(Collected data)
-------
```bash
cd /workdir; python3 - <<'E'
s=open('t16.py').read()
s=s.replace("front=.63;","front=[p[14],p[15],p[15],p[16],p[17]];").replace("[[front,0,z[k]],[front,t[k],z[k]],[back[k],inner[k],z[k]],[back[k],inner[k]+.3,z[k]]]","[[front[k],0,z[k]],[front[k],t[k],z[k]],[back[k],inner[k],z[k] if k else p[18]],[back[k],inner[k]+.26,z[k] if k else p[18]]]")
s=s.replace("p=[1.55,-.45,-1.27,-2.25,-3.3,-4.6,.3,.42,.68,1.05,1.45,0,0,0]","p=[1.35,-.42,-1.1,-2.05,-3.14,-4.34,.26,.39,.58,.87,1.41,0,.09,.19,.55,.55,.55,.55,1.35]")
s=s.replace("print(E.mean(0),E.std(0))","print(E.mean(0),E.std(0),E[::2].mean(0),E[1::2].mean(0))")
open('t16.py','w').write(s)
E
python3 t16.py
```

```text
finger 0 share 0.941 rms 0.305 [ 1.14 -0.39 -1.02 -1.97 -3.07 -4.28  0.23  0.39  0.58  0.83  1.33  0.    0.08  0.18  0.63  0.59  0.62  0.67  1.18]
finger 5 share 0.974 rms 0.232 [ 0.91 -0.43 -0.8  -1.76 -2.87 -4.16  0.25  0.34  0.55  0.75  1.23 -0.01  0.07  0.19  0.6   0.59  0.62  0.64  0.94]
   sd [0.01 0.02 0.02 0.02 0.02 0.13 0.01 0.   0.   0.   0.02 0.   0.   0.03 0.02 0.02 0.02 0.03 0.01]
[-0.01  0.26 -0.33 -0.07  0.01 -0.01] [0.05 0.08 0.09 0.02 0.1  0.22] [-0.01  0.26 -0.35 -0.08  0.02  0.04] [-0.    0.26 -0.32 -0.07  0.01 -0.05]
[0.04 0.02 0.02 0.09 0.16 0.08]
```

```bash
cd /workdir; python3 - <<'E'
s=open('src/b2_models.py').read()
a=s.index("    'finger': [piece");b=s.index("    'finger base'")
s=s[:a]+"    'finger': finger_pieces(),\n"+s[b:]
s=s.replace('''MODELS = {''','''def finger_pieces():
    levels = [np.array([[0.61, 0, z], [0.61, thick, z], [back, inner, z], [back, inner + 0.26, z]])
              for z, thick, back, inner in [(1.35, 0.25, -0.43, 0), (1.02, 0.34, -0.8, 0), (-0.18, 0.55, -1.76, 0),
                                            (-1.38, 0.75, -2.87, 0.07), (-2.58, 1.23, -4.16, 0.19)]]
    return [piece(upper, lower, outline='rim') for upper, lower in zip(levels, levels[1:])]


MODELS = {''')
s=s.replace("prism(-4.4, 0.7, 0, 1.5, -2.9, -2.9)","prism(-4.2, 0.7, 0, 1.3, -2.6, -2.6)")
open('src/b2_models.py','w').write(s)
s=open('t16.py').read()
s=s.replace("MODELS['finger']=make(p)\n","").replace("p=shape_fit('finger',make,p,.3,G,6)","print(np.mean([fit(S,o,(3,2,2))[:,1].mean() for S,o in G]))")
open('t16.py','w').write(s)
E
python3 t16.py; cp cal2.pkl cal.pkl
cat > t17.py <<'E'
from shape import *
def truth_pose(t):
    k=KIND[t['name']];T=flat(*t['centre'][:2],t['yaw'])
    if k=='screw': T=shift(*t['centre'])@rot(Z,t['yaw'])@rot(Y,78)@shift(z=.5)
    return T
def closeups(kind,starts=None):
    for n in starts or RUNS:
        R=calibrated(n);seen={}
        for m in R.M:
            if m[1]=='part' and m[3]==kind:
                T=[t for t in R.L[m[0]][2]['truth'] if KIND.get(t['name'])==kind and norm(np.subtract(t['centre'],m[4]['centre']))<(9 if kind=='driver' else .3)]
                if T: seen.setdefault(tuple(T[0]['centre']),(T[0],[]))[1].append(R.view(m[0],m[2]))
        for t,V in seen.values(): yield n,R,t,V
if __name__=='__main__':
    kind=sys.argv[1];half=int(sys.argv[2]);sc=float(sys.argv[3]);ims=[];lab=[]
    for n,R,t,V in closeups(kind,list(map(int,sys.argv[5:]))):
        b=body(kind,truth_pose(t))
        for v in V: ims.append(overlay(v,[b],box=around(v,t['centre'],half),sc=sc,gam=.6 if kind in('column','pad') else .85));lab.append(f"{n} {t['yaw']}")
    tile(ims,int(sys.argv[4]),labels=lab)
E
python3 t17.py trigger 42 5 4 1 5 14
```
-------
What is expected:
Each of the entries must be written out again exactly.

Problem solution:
```bash
cd /workdir; python3 - <<'E'
s=open('t16.py').read()
s=s.replace("front=.63;","front=[p[14],p[15],p[15],p[16],p[17]];").replace("[[front,0,z[k]],[front,t[k],z[k]],[back[k],inner[k],z[k]],[back[k],inner[k]+.3,z[k]]]","[[front[k],0,z[k]],[front[k],t[k],z[k]],[back[k],inner[k],z[k] if k else p[18]],[back[k],inner[k]+.26,z[k] if k else p[18]]]")
s=s.replace("p=[1.55,-.45,-1.27,-2.25,-3.3,-4.6,.3,.42,.68,1.05,1.45,0,0,0]","p=[1.35,-.42,-1.1,-2.05,-3.14,-4.34,.26,.39,.58,.87,1.41,0,.09,.19,.55,.55,.55,.55,1.35]")
s=s.replace("print(E.mean(0),E.std(0))","print(E.mean(0),E.std(0),E[::2].mean(0),E[1::2].mean(0))")
open('t16.py','w').write(s)
E
python3 t16.py
```

```text
finger 0 share 0.941 rms 0.305 [ 1.14 -0.39 -1.02 -1.97 -3.07 -4.28  0.23  0.39  0.58  0.83  1.33  0.    0.08  0.18  0.63  0.59  0.62  0.67  1.18]
finger 5 share 0.974 rms 0.232 [ 0.91 -0.43 -0.8  -1.76 -2.87 -4.16  0.25  0.34  0.55  0.75  1.23 -0.01  0.07  0.19  0.6   0.59  0.62  0.64  0.94]
   sd [0.01 0.02 0.02 0.02 0.02 0.13 0.01 0.   0.   0.   0.02 0.   0.   0.03 0.02 0.02 0.02 0.03 0.01]
[-0.01  0.26 -0.33 -0.07  0.01 -0.01] [0.05 0.08 0.09 0.02 0.1  0.22] [-0.01  0.26 -0.35 -0.08  0.02  0.04] [-0.    0.26 -0.32 -0.07  0.01 -0.05]
[0.04 0.02 0.02 0.09 0.16 0.08]
```

```bash
cd /workdir; python3 - <<'E'
s=open('src/b2_models.py').read()
a=s.index("    'finger': [piece");b=s.index("    'finger base'")
s=s[:a]+"    'finger': finger_pieces(),\n"+s[b:]
s=s.replace('''MODELS = {''','''def finger_pieces():
    levels = [np.array([[0.61, 0, z], [0.61, thick, z], [back, inner, z], [back, inner + 0.26, z]])
              for z, thick, back, inner in [(1.35, 0.25, -0.43, 0), (1.02, 0.34, -0.8, 0), (-0.18, 0.55, -1.76, 0),
                                            (-1.38, 0.75, -2.87, 0.07), (-2.58, 1.23, -4.16, 0.19)]]
    return [piece(upper, lower, outline='rim') for upper, lower in zip(levels, levels[1:])]


MODELS = {''')
s=s.replace("prism(-4.4, 0.7, 0, 1.5, -2.9, -2.9)","prism(-4.2, 0.7, 0, 1.3, -2.6, -2.6)")
open('src/b2_models.py','w').write(s)
s=open('t16.py').read()
s=s.replace("MODELS['finger']=make(p)\n","").replace("p=shape_fit('finger',make,p,.3,G,6)","print(np.mean([fit(S,o,(3,2,2))[:,1].mean() for S,o in G]))")
open('t16.py','w').write(s)
E
python3 t16.py; cp cal2.pkl cal.pkl
cat > t17.py <<'E'
from shape import *
def truth_pose(t):
    k=KIND[t['name']];T=flat(*t['centre'][:2],t['yaw'])
    if k=='screw': T=shift(*t['centre'])@rot(Z,t['yaw'])@rot(Y,78)@shift(z=.5)
    return T
def closeups(kind,starts=None):
    for n in starts or RUNS:
        R=calibrated(n);seen={}
        for m in R.M:
            if m[1]=='part' and m[3]==kind:
                T=[t for t in R.L[m[0]][2]['truth'] if KIND.get(t['name'])==kind and norm(np.subtract(t['centre'],m[4]['centre']))<(9 if kind=='driver' else .3)]
                if T: seen.setdefault(tuple(T[0]['centre']),(T[0],[]))[1].append(R.view(m[0],m[2]))
        for t,V in seen.values(): yield n,R,t,V
if __name__=='__main__':
    kind=sys.argv[1];half=int(sys.argv[2]);sc=float(sys.argv[3]);ims=[];lab=[]
    for n,R,t,V in closeups(kind,list(map(int,sys.argv[5:]))):
        b=body(kind,truth_pose(t))
        for v in V: ims.append(overlay(v,[b],box=around(v,t['centre'],half),sc=sc,gam=.6 if kind in('column','pad') else .85));lab.append(f"{n} {t['yaw']}")
    tile(ims,int(sys.argv[4]),labels=lab)
E
python3 t17.py trigger 42 5 4 1 5 14
```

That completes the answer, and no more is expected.